Art Toronto Fair - Oct. 26 to 29 - Galerie Hugues Charbonneau
Solo Exhibition : "Colour and Light" - Oct. 12 - Nov. 9 - NARS Foundation, Brooklyn
Group exhibition: « À l'affiche : retour en arrière » - Sept. 6 to Oct. 13 - Arprim, Montreal
Exhibition: "Entangled: Two Views on Contemporary Canadian Painting"
Hired as Assistant Professor at UQAM
Silkscreen print sale for Arprim fundraiser
October 12 – November 9, 2018
Opening reception: October 12th, 6-9 PM
Project Space, NARS Foundation, Brooklyn
Having reduced my palette to black and white in 2012, I am trying, since 2015, to include ambient light in my work, by painting on clear acrylic supports (commonly known as plexiglass), using this material’s transparency, reflective properties, reversibility and plasticity. By adding light to the traditional aspects of abstract painting, I seek to create a visual complexity that speaks of our time in which the screen is everywhere. In this new project, I tried to reintroduce colour in my work, by ways of the support. I was seduced by primary coloured fluorescent plexiglass that throws light on its edges.

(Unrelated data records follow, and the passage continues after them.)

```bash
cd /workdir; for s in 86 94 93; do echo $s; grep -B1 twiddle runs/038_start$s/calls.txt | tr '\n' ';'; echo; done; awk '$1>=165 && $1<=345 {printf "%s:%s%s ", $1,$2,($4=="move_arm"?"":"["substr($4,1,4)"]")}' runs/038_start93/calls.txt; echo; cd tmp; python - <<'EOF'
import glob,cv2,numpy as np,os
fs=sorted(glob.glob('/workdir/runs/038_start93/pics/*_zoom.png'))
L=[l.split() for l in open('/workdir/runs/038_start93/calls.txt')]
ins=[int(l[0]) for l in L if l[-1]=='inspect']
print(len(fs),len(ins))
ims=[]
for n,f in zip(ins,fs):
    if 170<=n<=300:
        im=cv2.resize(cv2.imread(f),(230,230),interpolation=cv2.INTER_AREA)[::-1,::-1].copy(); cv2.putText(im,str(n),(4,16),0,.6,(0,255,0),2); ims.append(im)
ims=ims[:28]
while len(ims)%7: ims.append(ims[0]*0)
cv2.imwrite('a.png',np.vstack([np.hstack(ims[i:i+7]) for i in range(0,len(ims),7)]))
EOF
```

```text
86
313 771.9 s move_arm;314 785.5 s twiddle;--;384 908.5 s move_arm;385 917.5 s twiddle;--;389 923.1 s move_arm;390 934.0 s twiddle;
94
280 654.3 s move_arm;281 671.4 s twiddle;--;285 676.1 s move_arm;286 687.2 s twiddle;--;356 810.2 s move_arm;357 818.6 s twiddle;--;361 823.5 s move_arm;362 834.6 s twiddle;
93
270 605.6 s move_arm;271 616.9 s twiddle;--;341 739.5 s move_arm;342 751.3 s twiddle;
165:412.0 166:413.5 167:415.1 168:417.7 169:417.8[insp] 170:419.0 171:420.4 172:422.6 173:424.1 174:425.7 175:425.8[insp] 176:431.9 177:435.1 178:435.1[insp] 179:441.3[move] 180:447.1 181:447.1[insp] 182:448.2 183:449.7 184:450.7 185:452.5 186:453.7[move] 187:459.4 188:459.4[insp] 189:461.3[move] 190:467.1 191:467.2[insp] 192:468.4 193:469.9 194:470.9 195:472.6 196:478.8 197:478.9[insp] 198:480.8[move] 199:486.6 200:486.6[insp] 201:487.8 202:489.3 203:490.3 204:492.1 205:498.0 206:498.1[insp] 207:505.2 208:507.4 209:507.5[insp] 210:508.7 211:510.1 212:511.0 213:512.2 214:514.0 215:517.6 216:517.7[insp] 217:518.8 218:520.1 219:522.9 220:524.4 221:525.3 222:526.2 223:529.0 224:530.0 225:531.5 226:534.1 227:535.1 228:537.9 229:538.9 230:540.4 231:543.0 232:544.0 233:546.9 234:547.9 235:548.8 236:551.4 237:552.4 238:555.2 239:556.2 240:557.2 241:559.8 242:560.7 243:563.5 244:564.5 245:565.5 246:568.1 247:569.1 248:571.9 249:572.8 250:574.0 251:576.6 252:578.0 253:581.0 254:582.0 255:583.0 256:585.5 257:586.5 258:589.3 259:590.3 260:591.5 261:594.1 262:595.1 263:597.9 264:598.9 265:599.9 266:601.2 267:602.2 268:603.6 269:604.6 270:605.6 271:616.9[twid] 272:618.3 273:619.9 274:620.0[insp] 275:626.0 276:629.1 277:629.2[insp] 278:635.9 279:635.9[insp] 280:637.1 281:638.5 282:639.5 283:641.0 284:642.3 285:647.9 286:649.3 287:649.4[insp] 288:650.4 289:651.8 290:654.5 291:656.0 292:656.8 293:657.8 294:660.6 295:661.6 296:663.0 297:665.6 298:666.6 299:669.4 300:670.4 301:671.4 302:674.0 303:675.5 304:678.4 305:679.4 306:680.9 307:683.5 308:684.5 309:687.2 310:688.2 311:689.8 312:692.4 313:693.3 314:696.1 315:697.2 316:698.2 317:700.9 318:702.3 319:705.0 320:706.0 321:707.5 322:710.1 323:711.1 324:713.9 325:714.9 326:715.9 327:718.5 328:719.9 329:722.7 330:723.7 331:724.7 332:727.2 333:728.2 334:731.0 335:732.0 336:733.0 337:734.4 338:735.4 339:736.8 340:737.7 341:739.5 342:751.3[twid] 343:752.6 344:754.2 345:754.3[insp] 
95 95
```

The challenge was to create a fascination for colour and light that would be mainly pictorial with this material heavily associated with design. Thus, I used the plexiglass as if it was the paint: paying close attention to the specific effects occurring in the material. To make the most out of it, I have given up patterns to favour gradients that occur when a thick coat of acrylic paint gets thinner and let the colour of the panel appear. These gradients alter the colours, make the panels opaque and reduce the quantity of light that gets through them.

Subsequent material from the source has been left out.